Il estimait que les Israéliens, en s’installant dans les territoires conquis (Cisjordanie, Gaza, Golan, etc.), allaient attiser un conflit permanent avec le monde arabe. Il avait raison, bien sûr. Mendès-France, qui tentera toute sa vie de créer les conditions de la paix entre Israéliens et Palestiniens, mais qui était sioniste avant tout, s’opposera à lui, et dira :
« Les vrais amis d’Israël, ce sont les hommes de gauche. »
Sous Guy Mollet, la SFIO appuie militairement Israël lors de l’expédition de Suez (1956), en opposition à l’Egypte, affirmant une solidarité stratégique mais aussi idéologique avec l’État hébreu, perçu comme une démocratie avancée. Guy Mollet, qui voit dans l’empire la grandeur de la France, voit en Israël son allié. Le 30 octobre 1956, il déclare:
Nous connaissons bien le peuple d’Israël. Nous savons son courage et sa résolution, le courage avec lequel, jour après jour, les Israéliens s’attachent à la mise en valeur d’un sol difficile, le courage avec lequel,
environnés de populations hostiles, ils maintiennent l’intégrité de leur territoire. Nous savons leur attachement aux droits de l’homme et aux principes fondamentaux de la démocratie, principes dont, plus que
personne peut-être, ils savent le prix réel.
C’est à dire que le soutien au projet colonial Juif est dans l’ADN des socialistes, et des figures Juives socialistes depuis toujours, même avant la guerre. Ce n’est pas une prise de contrôle récente ; c’est une continuité.

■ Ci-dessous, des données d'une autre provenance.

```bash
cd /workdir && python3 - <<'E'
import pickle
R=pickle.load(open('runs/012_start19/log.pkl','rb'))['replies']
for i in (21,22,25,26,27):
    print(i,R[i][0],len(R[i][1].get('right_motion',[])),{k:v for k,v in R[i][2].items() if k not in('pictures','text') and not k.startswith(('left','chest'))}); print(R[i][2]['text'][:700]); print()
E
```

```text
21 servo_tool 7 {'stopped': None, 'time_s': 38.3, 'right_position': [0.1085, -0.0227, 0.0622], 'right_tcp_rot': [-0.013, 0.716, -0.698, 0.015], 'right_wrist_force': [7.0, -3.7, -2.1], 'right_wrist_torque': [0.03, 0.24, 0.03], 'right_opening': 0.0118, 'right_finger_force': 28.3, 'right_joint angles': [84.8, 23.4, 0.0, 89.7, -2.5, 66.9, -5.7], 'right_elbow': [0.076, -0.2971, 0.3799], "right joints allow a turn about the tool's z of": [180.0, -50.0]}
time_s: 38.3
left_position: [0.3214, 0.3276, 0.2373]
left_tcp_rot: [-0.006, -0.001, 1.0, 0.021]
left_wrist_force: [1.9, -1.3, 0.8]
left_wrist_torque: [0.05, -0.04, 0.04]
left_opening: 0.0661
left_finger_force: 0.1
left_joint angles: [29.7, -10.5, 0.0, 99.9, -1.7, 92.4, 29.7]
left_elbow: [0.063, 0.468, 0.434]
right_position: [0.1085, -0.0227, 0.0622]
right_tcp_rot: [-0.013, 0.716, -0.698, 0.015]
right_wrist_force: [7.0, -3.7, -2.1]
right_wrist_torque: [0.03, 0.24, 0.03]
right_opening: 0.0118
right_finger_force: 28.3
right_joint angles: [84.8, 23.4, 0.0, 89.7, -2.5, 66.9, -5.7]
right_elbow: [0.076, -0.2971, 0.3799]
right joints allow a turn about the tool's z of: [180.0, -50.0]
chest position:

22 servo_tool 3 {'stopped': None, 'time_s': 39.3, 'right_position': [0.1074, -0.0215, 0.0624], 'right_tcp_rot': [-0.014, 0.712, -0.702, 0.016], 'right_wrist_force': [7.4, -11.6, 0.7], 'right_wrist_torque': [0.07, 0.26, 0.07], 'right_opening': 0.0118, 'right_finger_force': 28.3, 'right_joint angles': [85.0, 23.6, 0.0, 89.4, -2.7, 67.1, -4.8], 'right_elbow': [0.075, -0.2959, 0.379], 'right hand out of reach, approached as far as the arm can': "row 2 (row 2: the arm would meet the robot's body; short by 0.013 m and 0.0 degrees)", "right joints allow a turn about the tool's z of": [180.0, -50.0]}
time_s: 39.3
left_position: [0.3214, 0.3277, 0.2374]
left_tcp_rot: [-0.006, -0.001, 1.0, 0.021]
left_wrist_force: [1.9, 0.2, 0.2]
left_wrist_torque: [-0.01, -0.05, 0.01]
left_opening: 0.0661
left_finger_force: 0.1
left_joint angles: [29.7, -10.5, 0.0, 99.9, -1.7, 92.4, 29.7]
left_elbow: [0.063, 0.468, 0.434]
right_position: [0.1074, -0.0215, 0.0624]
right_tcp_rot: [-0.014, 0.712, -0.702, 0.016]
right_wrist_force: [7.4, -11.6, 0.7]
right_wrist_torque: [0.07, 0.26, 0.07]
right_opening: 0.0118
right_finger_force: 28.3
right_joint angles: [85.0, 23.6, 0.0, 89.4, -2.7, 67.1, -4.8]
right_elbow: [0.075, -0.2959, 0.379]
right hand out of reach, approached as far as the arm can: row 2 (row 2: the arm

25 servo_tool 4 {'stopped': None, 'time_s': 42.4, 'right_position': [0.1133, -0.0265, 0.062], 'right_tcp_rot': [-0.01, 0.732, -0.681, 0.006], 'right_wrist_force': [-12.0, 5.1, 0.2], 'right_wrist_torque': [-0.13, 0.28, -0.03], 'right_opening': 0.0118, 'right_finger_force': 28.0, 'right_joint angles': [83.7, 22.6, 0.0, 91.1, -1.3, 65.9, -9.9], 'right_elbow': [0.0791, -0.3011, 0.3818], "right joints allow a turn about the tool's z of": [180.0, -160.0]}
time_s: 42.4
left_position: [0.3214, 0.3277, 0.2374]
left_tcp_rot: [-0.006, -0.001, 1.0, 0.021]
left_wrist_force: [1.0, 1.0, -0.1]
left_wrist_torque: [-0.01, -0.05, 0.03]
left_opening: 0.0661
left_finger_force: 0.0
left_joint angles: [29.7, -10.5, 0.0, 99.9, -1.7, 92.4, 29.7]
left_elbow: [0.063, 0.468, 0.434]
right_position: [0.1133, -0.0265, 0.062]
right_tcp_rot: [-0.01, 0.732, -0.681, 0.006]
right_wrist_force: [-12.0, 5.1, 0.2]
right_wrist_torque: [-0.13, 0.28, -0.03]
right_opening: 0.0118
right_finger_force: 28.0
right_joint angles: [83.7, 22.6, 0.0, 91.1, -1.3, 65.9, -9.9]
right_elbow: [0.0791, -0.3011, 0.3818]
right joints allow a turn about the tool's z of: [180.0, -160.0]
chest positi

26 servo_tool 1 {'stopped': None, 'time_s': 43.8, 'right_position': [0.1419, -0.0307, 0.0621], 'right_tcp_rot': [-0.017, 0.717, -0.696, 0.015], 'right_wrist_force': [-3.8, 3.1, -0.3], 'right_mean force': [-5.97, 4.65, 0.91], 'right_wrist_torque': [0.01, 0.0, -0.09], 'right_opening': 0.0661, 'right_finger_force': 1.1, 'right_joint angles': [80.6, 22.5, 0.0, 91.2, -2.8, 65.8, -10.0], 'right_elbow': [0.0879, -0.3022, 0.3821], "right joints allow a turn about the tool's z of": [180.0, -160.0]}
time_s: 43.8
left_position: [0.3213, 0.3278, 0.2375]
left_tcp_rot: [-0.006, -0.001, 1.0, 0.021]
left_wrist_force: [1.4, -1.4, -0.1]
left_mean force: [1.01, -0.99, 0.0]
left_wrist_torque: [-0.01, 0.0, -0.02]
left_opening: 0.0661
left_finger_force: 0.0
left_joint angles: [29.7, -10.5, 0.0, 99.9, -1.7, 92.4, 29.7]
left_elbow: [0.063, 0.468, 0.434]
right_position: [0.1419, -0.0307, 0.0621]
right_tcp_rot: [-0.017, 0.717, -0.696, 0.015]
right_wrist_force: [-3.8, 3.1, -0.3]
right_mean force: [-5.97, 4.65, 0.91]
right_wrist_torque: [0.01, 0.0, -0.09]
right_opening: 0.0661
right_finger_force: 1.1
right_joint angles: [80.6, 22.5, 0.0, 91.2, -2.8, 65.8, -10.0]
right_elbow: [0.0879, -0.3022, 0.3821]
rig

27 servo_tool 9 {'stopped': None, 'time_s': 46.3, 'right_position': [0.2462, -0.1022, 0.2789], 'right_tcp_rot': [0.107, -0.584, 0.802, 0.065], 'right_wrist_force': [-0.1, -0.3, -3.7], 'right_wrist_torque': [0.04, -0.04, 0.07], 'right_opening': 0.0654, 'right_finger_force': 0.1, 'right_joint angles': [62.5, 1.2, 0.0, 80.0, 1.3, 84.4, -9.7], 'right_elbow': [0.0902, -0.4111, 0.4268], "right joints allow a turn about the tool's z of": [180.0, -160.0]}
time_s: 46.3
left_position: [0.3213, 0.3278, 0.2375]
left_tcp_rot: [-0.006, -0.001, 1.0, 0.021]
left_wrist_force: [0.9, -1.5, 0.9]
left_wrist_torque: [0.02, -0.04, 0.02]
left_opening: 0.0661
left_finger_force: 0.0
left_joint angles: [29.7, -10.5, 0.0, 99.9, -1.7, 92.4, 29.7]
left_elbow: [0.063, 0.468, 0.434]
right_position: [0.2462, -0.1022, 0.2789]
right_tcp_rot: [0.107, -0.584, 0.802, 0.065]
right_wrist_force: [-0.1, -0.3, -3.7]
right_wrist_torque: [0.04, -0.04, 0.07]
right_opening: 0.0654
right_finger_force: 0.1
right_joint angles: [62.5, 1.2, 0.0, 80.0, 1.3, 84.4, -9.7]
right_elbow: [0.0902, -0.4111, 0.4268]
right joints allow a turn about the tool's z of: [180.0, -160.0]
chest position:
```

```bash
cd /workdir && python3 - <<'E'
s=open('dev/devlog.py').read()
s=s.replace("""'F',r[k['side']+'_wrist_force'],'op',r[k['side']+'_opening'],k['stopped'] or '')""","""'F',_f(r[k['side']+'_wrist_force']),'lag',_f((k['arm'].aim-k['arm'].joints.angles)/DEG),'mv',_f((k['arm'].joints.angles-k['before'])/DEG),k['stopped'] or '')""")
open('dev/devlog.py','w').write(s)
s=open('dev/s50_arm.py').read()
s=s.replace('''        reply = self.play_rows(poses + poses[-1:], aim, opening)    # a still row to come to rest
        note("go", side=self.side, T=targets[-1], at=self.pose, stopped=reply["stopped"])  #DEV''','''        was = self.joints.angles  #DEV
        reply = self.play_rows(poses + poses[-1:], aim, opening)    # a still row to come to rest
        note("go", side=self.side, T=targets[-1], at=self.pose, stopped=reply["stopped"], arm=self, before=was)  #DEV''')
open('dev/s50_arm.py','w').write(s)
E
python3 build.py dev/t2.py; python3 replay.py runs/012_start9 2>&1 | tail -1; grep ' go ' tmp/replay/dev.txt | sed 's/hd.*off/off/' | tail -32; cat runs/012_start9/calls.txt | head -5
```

On assiste aujourd’hui à la même radicalisation des partisans du sionisme face à la résistance arabe locale que celle qu’on a pu la voir sous la quatrième république face à l’Algérie, une radicalisation qui là aussi fut bipartisane mais particulièrement virulente sous les présidences de conseil socialistes de Mendès-France et Guy Mollet.
[1] La revue juive : revue internationale, 15 janvier 1925, p.287. Consulté sur Gallica.